La bile grazie alla sua composizione chimica favorisce la digestione dei grassi. In determinate condizioni può accadere che colesterolo e pigmenti in essa contenuti precipitino nella cistifellea sotto forma di cristalli. Questi cristalli si addensano nel tempo e danno origine a delle palline di varia dimensione che costituiscono i calcoli della cistifellea ed allora si parla di litiasi biliare. I calcoli della colecisti possono essere di 2 tipi a seconda della loro composizione chimica di base: colesterolo, pigmentati. I primi costituiti essenzialmente di colesterolo sono sferici generalmente grandi di colore chiaro. I secondi più piccoli di colore scuro e forma irregolare sono costituiti da bilirubina e sali di calcio.

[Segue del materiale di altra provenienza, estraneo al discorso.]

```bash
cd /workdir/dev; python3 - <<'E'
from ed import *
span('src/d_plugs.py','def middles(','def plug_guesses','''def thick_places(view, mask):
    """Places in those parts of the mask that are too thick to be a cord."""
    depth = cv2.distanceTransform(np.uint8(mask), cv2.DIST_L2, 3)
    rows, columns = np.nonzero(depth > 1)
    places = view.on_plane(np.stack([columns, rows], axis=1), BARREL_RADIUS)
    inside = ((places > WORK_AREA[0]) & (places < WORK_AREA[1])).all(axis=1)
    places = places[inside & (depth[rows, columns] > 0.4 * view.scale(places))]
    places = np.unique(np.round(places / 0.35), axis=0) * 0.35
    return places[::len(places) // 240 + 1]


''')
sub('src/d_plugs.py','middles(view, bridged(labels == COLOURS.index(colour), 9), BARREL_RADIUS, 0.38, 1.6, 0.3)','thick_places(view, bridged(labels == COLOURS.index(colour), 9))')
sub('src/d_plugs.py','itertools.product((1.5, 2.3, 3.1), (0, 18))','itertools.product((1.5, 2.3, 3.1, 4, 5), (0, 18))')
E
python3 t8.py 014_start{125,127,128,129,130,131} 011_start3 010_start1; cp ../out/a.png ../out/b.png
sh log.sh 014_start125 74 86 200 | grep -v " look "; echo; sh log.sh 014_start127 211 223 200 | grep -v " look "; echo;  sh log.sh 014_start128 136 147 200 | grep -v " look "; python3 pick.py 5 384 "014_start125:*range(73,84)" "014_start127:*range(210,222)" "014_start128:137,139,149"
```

Patogenesi della calcolosi biliare

Se i calcoli rimangono nella loro posizione iniziale la loro presenza è asintomatica e questa condizione può rimanere tale anche per svariati anni (5-10). Tuttavia può accadere invece che si muovano e che vadano ad ostruire le vie biliare ed allora si scatena la colica i cui sintomi sono descritti nel seguito. Ovviamente i calcoli di piccole dimensione sono quelli più temibili perché possono indurre le complicanze peggiori. Essi infatti favoriti dal loro volume ridotto possono passare nel coledoco ma a causa dello sfintere di Oddi non riescono a passare nel duodeno. Permanendo nel coledoco ostruiscono le vie biliari e quelle pancreatiche impedendo il passaggio delle secrezioni di questo ed innescando la più pericolosa delle complicazioni della calcolosi: la pancreatite acuta (infiammazione acuta del pancreas che ha una elevata percentuali di esiti infausti circa il 15%).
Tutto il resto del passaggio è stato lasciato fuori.